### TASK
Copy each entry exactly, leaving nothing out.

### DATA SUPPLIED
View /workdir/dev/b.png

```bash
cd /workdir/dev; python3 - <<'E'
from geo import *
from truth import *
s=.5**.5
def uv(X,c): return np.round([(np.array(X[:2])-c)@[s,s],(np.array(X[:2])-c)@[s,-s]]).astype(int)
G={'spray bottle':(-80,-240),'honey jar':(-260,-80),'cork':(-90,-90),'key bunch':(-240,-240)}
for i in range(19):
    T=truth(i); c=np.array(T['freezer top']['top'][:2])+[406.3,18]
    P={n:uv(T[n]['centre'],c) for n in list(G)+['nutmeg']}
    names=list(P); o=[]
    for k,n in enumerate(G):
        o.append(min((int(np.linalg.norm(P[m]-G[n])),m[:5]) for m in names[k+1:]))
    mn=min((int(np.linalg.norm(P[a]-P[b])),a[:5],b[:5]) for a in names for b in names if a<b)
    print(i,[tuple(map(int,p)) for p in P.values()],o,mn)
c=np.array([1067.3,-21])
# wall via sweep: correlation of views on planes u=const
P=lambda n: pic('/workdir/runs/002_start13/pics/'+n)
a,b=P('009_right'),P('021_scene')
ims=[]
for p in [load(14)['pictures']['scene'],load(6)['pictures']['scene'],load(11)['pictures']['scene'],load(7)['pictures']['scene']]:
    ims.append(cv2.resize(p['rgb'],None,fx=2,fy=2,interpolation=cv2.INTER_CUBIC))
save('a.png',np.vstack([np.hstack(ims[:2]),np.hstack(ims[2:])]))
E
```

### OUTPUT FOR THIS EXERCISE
View /workdir/dev/b.png

```bash
cd /workdir/dev; python3 - <<'E'
from geo import *
from truth import *
s=.5**.5
def uv(X,c): return np.round([(np.array(X[:2])-c)@[s,s],(np.array(X[:2])-c)@[s,-s]]).astype(int)
G={'spray bottle':(-80,-240),'honey jar':(-260,-80),'cork':(-90,-90),'key bunch':(-240,-240)}
for i in range(19):
    T=truth(i); c=np.array(T['freezer top']['top'][:2])+[406.3,18]
    P={n:uv(T[n]['centre'],c) for n in list(G)+['nutmeg']}
    names=list(P); o=[]
    for k,n in enumerate(G):
        o.append(min((int(np.linalg.norm(P[m]-G[n])),m[:5]) for m in names[k+1:]))
    mn=min((int(np.linalg.norm(P[a]-P[b])),a[:5],b[:5]) for a in names for b in names if a<b)
    print(i,[tuple(map(int,p)) for p in P.values()],o,mn)
c=np.array([1067.3,-21])
# wall via sweep: correlation of views on planes u=const
P=lambda n: pic('/workdir/runs/002_start13/pics/'+n)
a,b=P('009_right'),P('021_scene')
ims=[]
for p in [load(14)['pictures']['scene'],load(6)['pictures']['scene'],load(11)['pictures']['scene'],load(7)['pictures']['scene']]:
    ims.append(cv2.resize(p['rgb'],None,fx=2,fy=2,interpolation=cv2.INTER_CUBIC))
save('a.png',np.vstack([np.hstack(ims[:2]),np.hstack(ims[2:])]))
E
```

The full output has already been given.